9 – Sit sideways on a chair, with the chair’s back to your right. (Chair seats are often sloped downward, so you may have to put a blanket at the rear of the seat, to even it out.) Take the right arm back, and grasp the back of the chair. Take the left arm forward and grasp the other side of the chair’s back. Sit tall. Exhaling, begin turning your trunk to the right as much as is comfortable, with gentle assistance from the arms. Hold for a few breaths and then with an exhalation release the twist. Pause and take a breath. Then turn around in the chair so that its back is near the left side of your body, and repeat the exercise in the opposite direction.
10 – Sit near the front of a chair. Have the legs separated a foot or so, and the feet firmly grounded. Roll forward on the sit bones and lengthen through the crown of the head. Place hands on the knees, and with an exhalation tip forward, while lengthening throughout the spine. Using hands for support as needed, let the trunk tip until it reaches the thighs. Hold for a few breaths. If this is comfortable, place hands on the floor, in between the legs, and let the body tip forward until the head can hang down.

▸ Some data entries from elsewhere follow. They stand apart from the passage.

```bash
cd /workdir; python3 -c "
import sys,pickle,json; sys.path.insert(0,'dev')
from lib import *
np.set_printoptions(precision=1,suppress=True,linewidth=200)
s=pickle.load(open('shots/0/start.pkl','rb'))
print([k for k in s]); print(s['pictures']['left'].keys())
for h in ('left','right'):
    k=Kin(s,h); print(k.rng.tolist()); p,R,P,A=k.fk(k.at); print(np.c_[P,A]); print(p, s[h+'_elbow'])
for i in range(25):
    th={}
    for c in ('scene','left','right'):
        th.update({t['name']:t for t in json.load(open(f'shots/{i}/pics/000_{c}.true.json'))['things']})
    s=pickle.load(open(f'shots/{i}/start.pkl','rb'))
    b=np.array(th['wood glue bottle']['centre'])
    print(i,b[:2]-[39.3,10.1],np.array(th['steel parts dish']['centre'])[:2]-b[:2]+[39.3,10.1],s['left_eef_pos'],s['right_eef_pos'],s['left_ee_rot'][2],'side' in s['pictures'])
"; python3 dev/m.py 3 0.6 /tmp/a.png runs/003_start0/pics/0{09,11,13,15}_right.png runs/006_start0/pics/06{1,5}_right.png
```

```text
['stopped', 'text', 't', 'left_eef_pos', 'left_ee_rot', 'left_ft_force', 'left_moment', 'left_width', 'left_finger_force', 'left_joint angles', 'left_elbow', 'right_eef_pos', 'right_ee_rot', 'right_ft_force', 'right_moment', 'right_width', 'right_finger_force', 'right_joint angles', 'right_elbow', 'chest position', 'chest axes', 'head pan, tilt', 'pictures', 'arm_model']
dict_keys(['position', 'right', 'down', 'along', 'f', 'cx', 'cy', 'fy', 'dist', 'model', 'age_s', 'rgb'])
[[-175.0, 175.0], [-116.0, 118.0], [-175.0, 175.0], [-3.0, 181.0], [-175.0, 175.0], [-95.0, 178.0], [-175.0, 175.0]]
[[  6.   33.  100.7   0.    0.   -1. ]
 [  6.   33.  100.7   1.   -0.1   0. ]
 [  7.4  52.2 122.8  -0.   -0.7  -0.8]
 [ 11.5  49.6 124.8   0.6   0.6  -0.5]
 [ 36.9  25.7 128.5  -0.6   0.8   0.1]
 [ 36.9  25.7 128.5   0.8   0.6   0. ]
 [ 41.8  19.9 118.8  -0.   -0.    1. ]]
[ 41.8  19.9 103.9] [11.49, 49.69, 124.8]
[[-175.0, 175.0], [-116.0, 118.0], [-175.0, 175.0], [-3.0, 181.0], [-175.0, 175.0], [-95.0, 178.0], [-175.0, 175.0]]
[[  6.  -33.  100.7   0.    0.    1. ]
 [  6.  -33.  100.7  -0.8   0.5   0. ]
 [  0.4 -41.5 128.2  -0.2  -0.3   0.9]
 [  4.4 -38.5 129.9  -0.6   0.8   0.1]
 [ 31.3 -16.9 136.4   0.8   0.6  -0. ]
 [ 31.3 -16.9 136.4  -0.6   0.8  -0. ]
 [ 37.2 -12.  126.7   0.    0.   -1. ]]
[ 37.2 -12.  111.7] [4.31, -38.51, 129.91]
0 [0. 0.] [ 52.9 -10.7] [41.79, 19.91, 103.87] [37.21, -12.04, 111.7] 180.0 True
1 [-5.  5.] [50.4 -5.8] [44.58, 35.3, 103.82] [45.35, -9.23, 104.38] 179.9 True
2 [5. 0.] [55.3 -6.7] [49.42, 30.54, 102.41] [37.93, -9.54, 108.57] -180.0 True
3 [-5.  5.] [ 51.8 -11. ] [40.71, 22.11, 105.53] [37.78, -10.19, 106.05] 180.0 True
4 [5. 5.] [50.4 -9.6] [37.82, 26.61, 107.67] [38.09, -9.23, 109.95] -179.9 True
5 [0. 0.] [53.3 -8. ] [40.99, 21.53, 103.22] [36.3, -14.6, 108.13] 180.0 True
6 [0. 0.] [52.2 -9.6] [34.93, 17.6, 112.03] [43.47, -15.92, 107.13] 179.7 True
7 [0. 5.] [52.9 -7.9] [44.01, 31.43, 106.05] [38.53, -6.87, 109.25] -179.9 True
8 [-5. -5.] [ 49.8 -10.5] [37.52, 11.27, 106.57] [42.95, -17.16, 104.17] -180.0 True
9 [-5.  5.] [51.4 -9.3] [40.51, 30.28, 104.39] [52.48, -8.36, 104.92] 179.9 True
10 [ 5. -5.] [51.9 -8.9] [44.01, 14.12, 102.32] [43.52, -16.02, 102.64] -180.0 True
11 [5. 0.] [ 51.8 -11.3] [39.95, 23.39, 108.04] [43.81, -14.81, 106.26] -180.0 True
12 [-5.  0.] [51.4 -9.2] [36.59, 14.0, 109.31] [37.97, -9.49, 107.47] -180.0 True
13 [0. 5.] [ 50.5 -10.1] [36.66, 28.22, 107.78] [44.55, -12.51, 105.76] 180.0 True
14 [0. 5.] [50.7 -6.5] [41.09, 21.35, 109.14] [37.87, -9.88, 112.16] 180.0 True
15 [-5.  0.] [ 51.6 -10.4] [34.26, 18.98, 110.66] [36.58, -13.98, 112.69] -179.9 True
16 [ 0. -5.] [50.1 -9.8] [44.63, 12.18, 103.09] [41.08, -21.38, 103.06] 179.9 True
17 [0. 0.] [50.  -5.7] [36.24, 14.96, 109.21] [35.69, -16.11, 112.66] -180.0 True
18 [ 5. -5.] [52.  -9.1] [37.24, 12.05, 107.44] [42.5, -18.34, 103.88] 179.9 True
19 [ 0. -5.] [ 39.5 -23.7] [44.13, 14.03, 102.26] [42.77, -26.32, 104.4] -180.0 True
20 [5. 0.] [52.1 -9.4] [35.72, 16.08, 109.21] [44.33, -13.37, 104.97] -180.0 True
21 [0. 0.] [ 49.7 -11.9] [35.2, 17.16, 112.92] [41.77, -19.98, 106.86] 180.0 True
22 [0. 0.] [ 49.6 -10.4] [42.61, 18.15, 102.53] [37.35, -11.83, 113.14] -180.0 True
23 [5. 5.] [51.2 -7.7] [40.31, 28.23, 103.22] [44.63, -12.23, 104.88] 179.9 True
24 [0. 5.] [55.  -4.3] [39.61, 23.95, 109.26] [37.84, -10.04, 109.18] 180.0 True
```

Hold this position for a few breaths. Inhaling, come up slowly, using hands for support, as needed. Pause, and take a few breaths, afterward.
11 – Come onto all fours on a non-skid surface, with a pad protecting the knees. Knees are under the hips; hands are just ahead of shoulders. Walk both hands forward a foot or so. Keep them there, and keep the arms straight as you lower the forehead toward the floor. The buttocks remain elevated, and the chest is stretched. Breathe deeply in this final position. Then inhale, push the hands into the ground, and lift the trunk up. Walk the hands back to you. Take a few breaths before coming out of this position
12 – Relaxation posture. Lie on the floor, near a bed or a chair. Swing the legs up onto the bed (or chair), so that hips are at right angles to the trunk and lower legs are supported by the bed. Have a small cushion or rolled towel under the head. The arms are out at the sides, palms up. If this is uncomfortable, rest the hands on the belly. Dig the heels into the bed (chair) to raise the tailbone. Then gently lower it. Let the buttocks, back, shoulders and head sink into the ground, and focus on the breath. Stay here 5 or 10 minutes. Then bend the legs one at a time, and bring them down, turning over to the right side. Rest on the side for a few breaths, and sit up very slowly.